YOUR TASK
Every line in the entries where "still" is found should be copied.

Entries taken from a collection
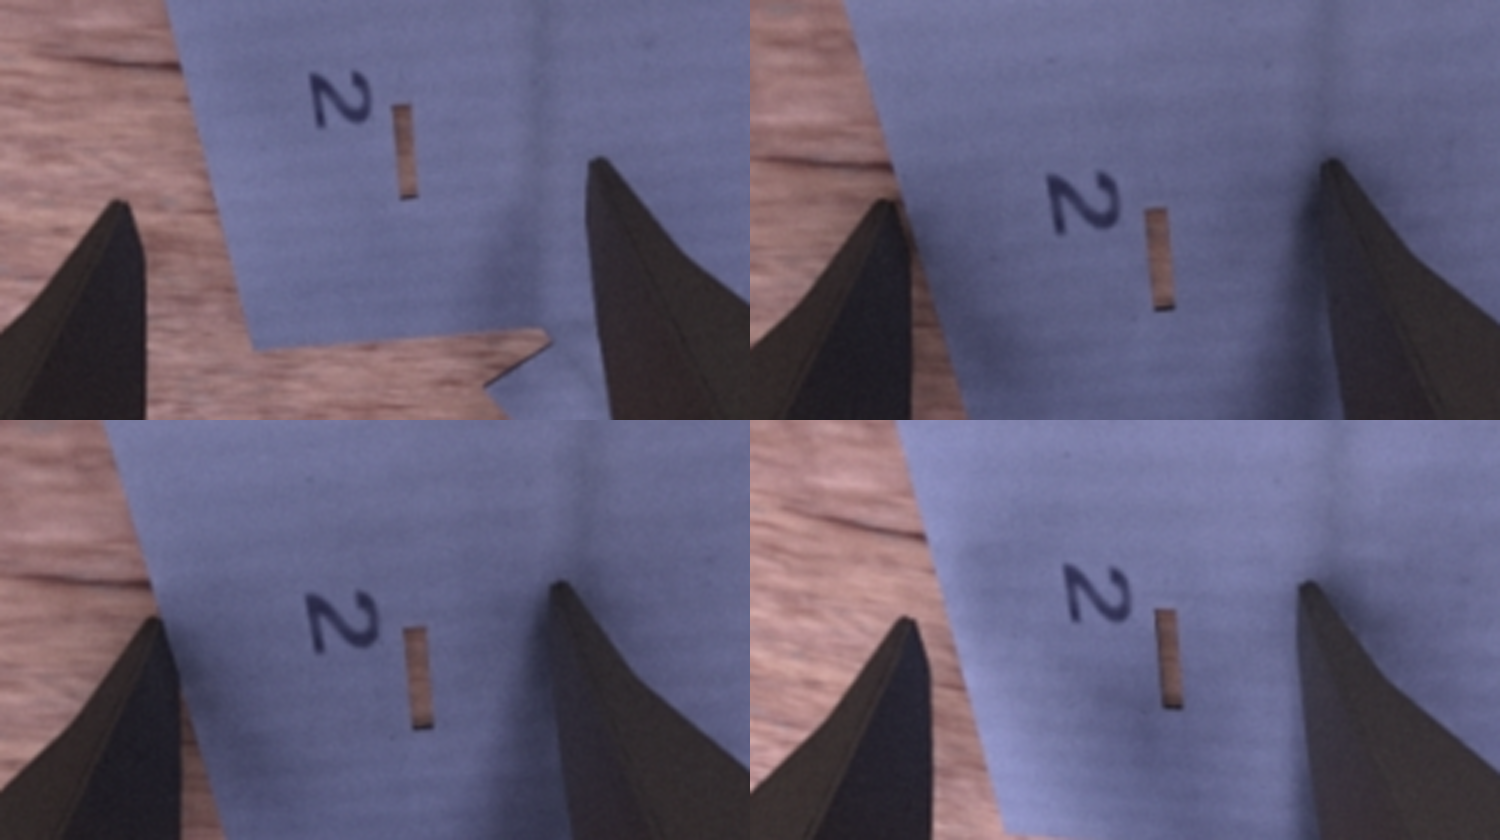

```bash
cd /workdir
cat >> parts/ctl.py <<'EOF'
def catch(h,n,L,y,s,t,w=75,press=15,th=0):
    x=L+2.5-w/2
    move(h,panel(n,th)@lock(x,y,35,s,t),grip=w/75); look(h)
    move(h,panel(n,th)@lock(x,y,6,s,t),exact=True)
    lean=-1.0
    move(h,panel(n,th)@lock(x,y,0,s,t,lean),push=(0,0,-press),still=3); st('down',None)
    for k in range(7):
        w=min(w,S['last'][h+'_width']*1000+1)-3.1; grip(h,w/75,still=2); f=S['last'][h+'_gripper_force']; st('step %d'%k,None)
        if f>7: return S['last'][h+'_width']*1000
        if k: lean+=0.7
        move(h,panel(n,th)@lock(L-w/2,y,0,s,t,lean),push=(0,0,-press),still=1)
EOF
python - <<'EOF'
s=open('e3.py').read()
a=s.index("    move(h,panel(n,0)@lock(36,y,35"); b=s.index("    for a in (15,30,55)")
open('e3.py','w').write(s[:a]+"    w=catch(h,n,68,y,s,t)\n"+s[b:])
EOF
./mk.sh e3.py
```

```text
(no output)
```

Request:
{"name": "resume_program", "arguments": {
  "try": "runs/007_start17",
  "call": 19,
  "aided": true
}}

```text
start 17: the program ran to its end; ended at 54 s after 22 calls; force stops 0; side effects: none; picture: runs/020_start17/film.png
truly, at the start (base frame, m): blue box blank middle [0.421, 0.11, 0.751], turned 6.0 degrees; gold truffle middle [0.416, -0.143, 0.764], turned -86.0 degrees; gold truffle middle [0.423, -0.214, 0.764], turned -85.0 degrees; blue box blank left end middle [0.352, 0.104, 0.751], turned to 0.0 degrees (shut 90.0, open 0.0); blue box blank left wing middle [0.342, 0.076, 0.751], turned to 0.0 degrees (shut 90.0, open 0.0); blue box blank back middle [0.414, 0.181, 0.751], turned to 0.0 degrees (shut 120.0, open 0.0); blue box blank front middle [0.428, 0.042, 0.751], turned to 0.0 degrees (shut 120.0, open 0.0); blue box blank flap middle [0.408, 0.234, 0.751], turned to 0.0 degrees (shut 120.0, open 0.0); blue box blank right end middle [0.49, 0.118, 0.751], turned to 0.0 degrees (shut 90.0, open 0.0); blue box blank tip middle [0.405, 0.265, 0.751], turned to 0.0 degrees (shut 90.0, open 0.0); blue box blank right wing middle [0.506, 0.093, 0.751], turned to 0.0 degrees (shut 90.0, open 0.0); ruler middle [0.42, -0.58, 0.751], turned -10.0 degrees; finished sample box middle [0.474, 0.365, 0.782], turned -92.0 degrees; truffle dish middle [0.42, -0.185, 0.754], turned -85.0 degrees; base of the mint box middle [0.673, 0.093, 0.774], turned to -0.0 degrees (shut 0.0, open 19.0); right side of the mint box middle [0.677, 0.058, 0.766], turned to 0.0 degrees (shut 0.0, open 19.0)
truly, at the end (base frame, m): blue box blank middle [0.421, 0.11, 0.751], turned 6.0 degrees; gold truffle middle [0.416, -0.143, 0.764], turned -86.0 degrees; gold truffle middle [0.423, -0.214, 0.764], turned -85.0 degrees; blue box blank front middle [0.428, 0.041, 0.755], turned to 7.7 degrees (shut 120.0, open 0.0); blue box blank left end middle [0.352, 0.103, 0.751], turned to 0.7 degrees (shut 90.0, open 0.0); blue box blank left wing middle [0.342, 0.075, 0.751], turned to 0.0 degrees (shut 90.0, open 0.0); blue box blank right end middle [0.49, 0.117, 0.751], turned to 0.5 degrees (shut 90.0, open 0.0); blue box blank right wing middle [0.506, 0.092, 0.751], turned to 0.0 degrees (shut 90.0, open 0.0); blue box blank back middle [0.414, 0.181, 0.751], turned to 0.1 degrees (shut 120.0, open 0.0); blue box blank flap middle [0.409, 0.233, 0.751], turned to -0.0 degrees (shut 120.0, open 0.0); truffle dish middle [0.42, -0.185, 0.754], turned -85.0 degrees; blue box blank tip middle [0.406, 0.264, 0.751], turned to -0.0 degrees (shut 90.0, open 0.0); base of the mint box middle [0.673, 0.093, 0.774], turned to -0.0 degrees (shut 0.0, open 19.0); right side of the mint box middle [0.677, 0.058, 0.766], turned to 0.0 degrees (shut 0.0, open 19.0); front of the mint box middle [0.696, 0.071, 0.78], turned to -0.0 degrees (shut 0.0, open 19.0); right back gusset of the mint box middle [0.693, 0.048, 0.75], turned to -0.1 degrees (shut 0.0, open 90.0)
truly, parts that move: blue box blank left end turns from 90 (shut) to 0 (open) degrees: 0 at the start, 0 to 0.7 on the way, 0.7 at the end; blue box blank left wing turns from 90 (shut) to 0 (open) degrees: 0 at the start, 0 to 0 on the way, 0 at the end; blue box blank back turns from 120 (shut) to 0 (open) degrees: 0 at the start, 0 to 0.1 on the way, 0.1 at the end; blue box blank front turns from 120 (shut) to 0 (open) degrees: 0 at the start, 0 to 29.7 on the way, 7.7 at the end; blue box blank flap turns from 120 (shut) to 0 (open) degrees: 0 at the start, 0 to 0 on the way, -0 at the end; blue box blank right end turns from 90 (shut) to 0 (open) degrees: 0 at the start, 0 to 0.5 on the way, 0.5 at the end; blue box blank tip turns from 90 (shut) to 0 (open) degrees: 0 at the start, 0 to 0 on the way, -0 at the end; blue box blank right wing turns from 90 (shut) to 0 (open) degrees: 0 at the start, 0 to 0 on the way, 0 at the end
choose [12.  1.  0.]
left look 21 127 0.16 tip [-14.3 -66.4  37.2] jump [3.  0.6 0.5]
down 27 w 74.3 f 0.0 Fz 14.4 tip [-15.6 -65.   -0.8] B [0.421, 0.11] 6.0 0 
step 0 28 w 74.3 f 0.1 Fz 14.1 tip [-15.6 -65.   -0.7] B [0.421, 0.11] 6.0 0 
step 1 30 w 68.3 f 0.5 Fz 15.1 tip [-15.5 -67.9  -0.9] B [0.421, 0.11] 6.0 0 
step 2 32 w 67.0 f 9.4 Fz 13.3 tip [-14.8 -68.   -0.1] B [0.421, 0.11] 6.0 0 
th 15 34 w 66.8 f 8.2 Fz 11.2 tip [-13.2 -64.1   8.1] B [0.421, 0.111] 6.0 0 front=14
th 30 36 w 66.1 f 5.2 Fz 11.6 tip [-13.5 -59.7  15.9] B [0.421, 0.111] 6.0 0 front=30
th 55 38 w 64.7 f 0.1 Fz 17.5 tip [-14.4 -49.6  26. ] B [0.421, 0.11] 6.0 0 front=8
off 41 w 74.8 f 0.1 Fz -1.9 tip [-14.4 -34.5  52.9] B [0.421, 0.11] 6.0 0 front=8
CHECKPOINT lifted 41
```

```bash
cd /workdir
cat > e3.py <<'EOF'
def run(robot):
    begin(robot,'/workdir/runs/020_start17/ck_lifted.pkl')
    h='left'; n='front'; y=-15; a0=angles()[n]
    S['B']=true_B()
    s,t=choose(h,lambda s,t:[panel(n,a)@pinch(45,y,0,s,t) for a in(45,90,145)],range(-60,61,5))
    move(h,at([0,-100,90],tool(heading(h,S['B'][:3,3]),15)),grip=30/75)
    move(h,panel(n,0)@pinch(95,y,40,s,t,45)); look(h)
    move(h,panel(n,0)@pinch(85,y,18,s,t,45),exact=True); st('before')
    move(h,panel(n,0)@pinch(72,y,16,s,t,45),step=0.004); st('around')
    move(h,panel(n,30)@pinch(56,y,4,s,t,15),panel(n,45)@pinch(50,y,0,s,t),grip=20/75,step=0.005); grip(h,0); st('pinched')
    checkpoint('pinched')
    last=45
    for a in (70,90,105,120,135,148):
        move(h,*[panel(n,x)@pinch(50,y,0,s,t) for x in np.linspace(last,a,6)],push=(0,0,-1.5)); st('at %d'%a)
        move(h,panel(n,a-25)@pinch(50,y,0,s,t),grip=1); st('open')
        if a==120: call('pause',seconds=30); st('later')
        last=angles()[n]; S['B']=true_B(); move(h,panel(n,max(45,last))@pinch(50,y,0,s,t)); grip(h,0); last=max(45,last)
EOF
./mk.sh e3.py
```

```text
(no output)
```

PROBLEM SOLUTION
    move(h,panel(n,th)@lock(x,y,0,s,t,lean),push=(0,0,-press),still=3); st('down',None)
        w=min(w,S['last'][h+'_width']*1000+1)-3.1; grip(h,w/75,still=2); f=S['last'][h+'_gripper_force']; st('step %d'%k,None)
        move(h,panel(n,th)@lock(L-w/2,y,0,s,t,lean),push=(0,0,-press),still=1)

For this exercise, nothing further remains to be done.